Budding interior designers take note! Whether you want to pep up your sofa with a scattering of homemade cushions, try your hand at a patchwork throw or even master the art of 'haute couture' embroidery, then you're sure to find an inspiring soft furnishings course among the staggering 1,500 different ones on offer around the country. You might already work in the interior design field and want to try out something fresh or just fancy learning a new skill (who can resist the intriguingly named experimental tapestry for instance?). Either way, the world of soft furnishings is bursting with colour, print, pattern and a host of inspiring courses that are fun and practical at the same time.
A broad introduction...
If you have your sights set on becoming the new Kelly Hoppen, then perhaps a broad overview of soft furnishings is a good place to start. Remember, good design will inject a large dose of wow factor and comfort into your home and boost its saleability to potential buyers if you are planning to sell. Generally taking place as a series of part time, evening classes, these all round courses will introduce you to a number of key soft furnishing techniques including how to make curtains, cushions, blinds, tiebacks and pelmets. You will learn the correct way to measure and estimate fabrics, layout, cutting, making up, pattern matching and hand sewing. Check course details and requirements, although most soft furnishing courses of this type are aimed at the complete beginner and the more advanced learner alike, with projects tailored to both. Sewing machine and hand sewing skills are an advantage but not always an essential – but again, do check before you start. You will leave the course having learnt how to make a variety of beautiful soft furnishings for your home to a really professional standard. And just think you will be able to revamp your home, season after season, with a brand new set of tailor made curtains and bespoke cushions – and be the envy of all your neighbours!

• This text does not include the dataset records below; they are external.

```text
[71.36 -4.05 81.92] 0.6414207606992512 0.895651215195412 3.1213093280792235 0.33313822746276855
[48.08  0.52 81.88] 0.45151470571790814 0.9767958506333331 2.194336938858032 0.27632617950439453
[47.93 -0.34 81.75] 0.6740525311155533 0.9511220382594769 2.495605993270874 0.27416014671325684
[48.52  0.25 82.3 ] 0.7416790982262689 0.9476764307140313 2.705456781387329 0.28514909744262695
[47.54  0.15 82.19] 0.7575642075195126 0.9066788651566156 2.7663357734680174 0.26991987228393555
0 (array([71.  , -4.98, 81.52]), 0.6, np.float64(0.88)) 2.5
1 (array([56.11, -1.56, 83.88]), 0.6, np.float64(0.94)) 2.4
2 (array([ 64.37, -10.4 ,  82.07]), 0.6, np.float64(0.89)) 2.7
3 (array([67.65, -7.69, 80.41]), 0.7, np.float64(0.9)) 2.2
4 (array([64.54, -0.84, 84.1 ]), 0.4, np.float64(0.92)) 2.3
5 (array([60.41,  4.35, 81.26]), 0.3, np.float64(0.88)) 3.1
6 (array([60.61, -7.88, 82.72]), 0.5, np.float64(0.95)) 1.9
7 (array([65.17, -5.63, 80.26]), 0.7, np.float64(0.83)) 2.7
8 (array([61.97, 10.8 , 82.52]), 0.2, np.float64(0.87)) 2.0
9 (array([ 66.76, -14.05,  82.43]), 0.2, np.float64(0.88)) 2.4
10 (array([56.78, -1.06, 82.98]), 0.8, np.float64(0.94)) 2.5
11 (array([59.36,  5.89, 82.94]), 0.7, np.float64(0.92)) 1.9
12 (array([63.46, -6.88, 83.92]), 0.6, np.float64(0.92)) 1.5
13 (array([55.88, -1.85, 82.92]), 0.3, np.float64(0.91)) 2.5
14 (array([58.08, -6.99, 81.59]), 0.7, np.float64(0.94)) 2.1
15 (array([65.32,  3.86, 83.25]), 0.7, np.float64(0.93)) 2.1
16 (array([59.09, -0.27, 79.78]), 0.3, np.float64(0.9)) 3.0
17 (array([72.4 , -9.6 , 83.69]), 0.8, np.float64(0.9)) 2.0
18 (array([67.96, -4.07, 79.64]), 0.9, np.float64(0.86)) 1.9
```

Or something more specific...
Whether you are a beginner or a design professional, why not enrol on a specific soft furnishings course where you can learn something new and exciting. A week long digital embroidery course for example is great for those from a textiles, fashion, graphics or decorative arts background. You might simply be an enthusiastic amateur who wishes to learn the basics of the multi-head machine and digital design software and create beautiful embroidery samples. There are also a number of beginners’ hand embroidery courses where you can learn ribbon work, smocking, appliqué and a range of basic stitches amongst others, as well as the delightfully named 'haute couture embroidery' using sumptuous materials like organza and silk dupion. How about a dip-dyeing class, an evening course on patchwork quilts or a day workshop learning how to create corsages from silk flowers – all of which will add a touch of bespoke luxury to your home accessories and your wardrobe if you wish!
And, judging by the huge array of felting courses on offer, who would imagine that this humble cloth is so versatile, practical and totally on-trend? A short felting taster course will show you how to make a felted woollen item in one day – either a small bag, corsage, scarf or purse – and embellish it with a stunning embroidery stitches. Other felt making courses will teach you essential felt making techniques (including the wet method with hot water and soap and needle felting) and how to turn your fabric into a beautiful design to take home.
Don't forget, there is a soft furnishings course to suit all abilities, experiences and desires. Should you wish to learn fabric printing, silk painting and lace making, or knitting, crocheting and how to make a Roman blind, these are fun, short courses where you will meet a new group of people and learn a clutch of creative and useful skills at the same time.
Five top interior designers
Check out these five top interior design gurus for masses of inspiration on soft furnishings:
Kelly Hoppen: Internationally-acclaimed interior designer, Kelly Hoppen, is known for her cool neutrals, clean lines, classic furniture and subtle fusion of East meets West. She has also had a stint as a Dragon in TV programme Dragon's Den.
Michael Reeves: Neutral, chic interiors are the trademark of Michael Reeves, As well as working on interior design commissions for private homes and commercial buildings around the globe, he sells his own range of sofas, tables and rugs from his Pimlico Road showroom in London.
Charlotte Crosland: The work of interior designer Charlotte Crosland is all about comfort and colour – big bold splashes of patterned wallpaper, opulent lighting and rich, textured fabrics. With three children of her own, Charlotte has also become a specialist in interiors for families.
Louise Bradley: Louise Bradley's signature style is a byword in luxury. She creates beautiful, functional spaces tailored to the client's needs and wishes. Her own collection of furniture and accessories ranges from simple gold bowls to silver leaf cabinets and decadent crystal chandeliers.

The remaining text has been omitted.